In a sense, Koobface, while malware, is the opposite of Zeus because the value per illicit transaction is very low, while Zeus’s transaction value is very high.
The operators of Koobface have been able to successfully monetize their operations. Through the use of payper-click and pay-per-install affiliate programs, Koobface was able to earn over US$2 million between June 2009 and June 2010 by forcing compromised computers to install malicious software and engage in click fraud.
Without a victim, particularly a complainant, it is almost impossible for a police force to justify the resources to investigate a case like Koobface. Police officers ask: what’s the crime? Prosecutors ask: what or whom am I supposed to prosecute? In the case of Koobface, it is almost as if the system were purposefully designed to fall between the cracks of both questions.
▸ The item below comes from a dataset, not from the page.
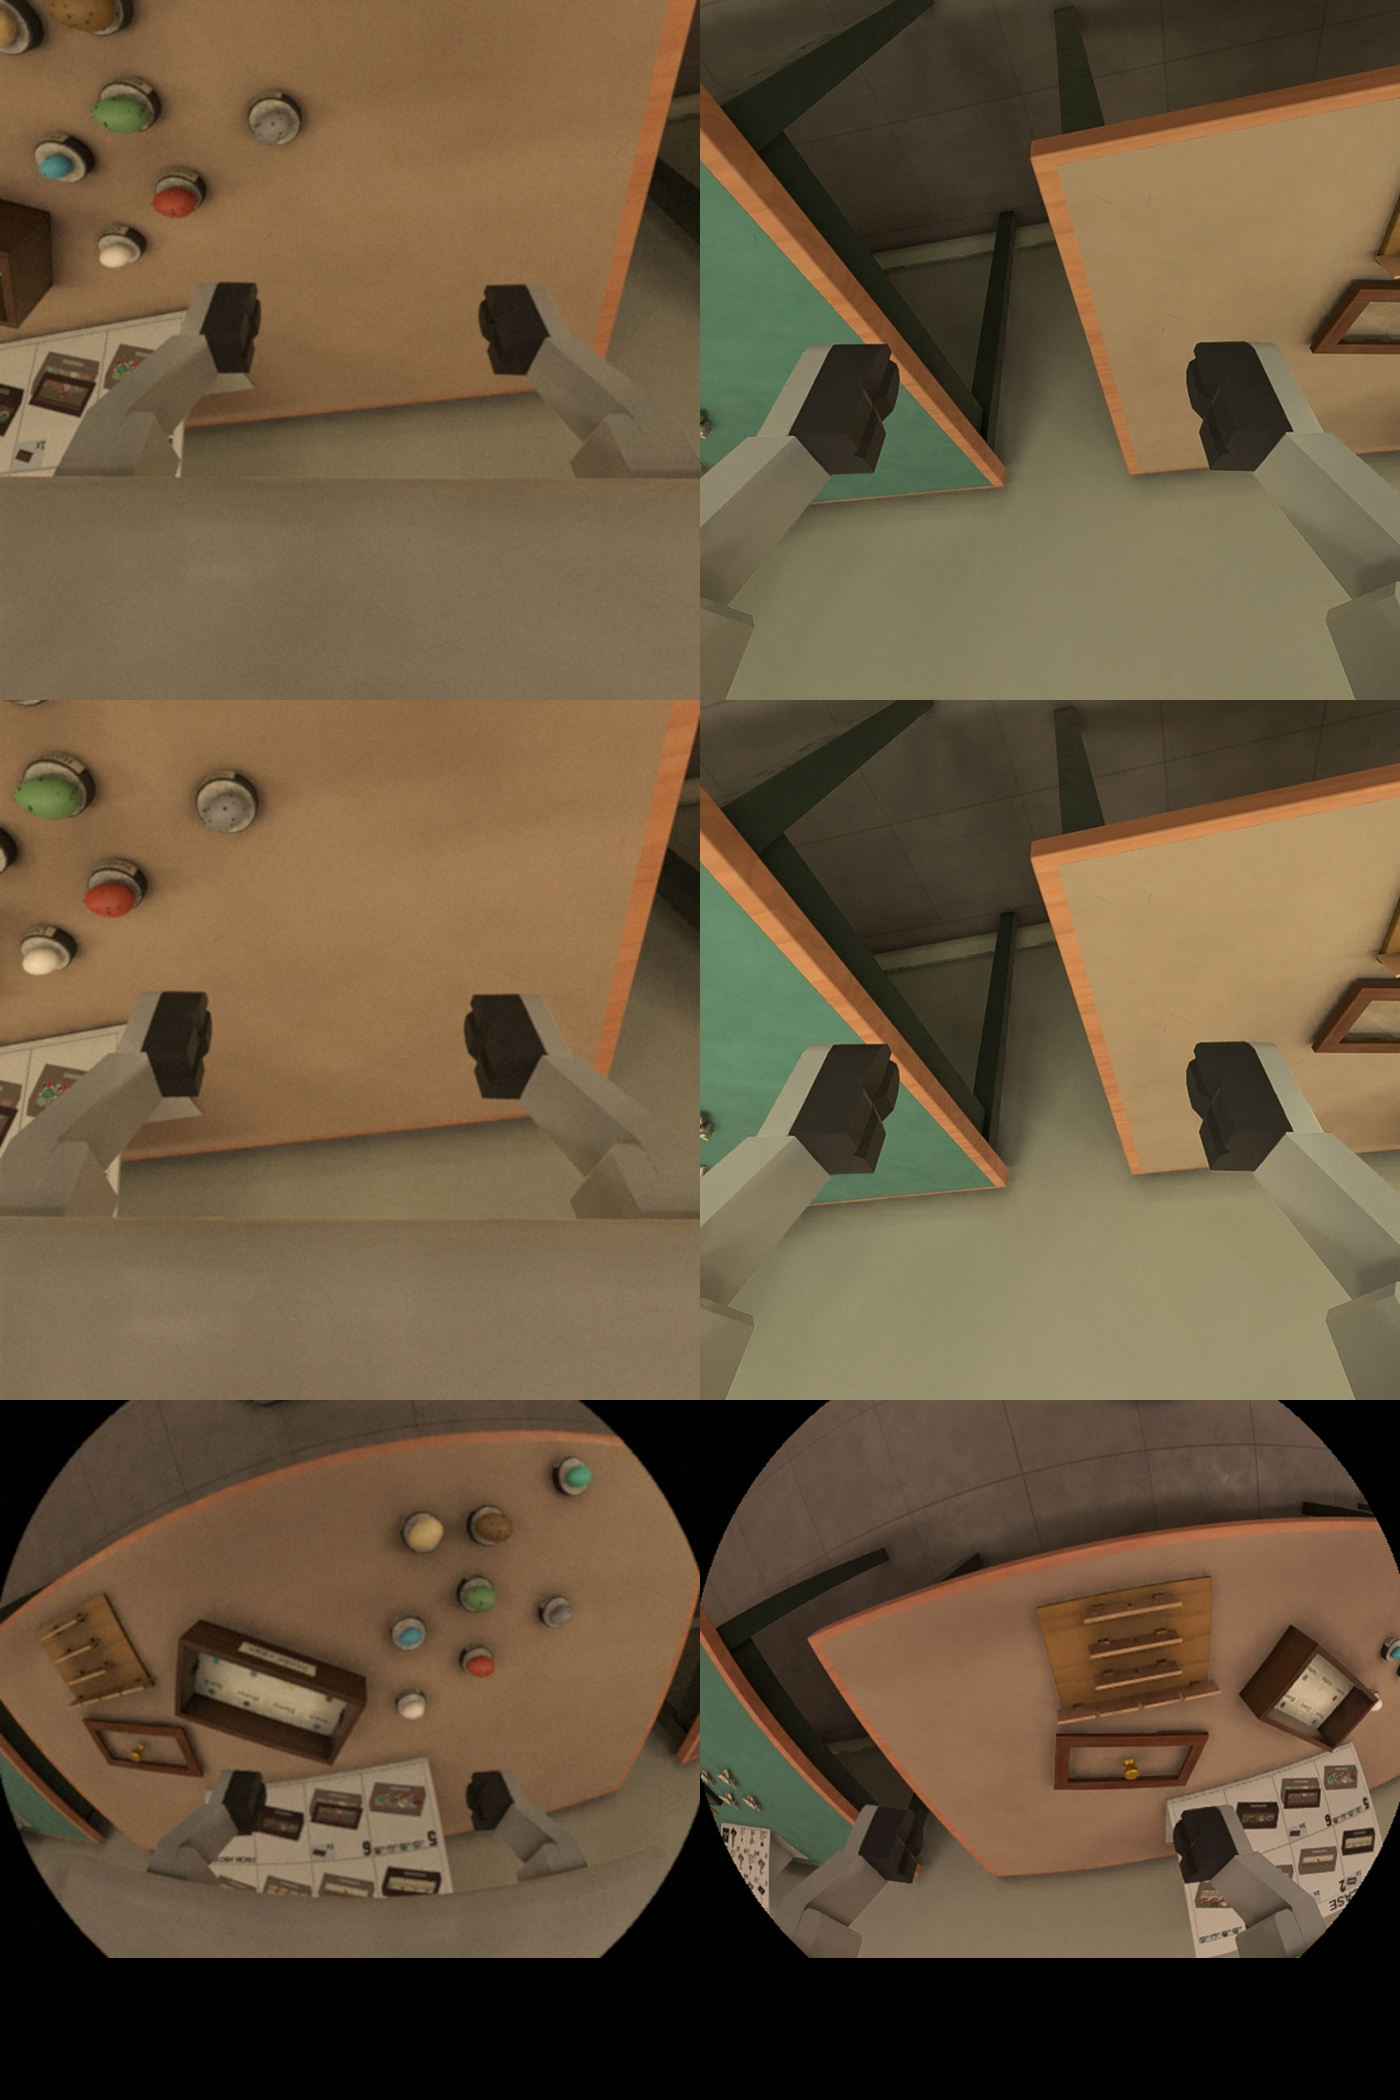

New preventive and detective controls are needed to combat this new generation of malware. Think about this:
A recent study by Bell Canada suggested that CA$100 billion out of $174 billion of revenue transiting Canada’s telecommunications infrastructure is “at risk.” The same operator measured over 80,000 “zero day” attacks per day targeting computers on its network — meaning, attacks that are so new the security companies have yet to
register them.
Preventive network security controls must include (1) next generation firewalls which combine application-level traffic classification and policy management with intrusion prevention, and (2) 0-day malware prevention which is highly accurate and has a low false positive rate.
Detective controls must include (1) a Log/SIEM solution which uses extensive contextual information to generate actionable intelligence , and (2) a cloud-based botnet detection service which can alert you to compromised devices on your network.
Our testing shows we’re spending billions on defenses that are no match for the stealthy attacks being thrown at us today. What can be done?
Greg Shipley has written an excellent article about the state of information security. The hard copy version in this week’s InformationWeek magazine sums up the situation – “Epic Fail.”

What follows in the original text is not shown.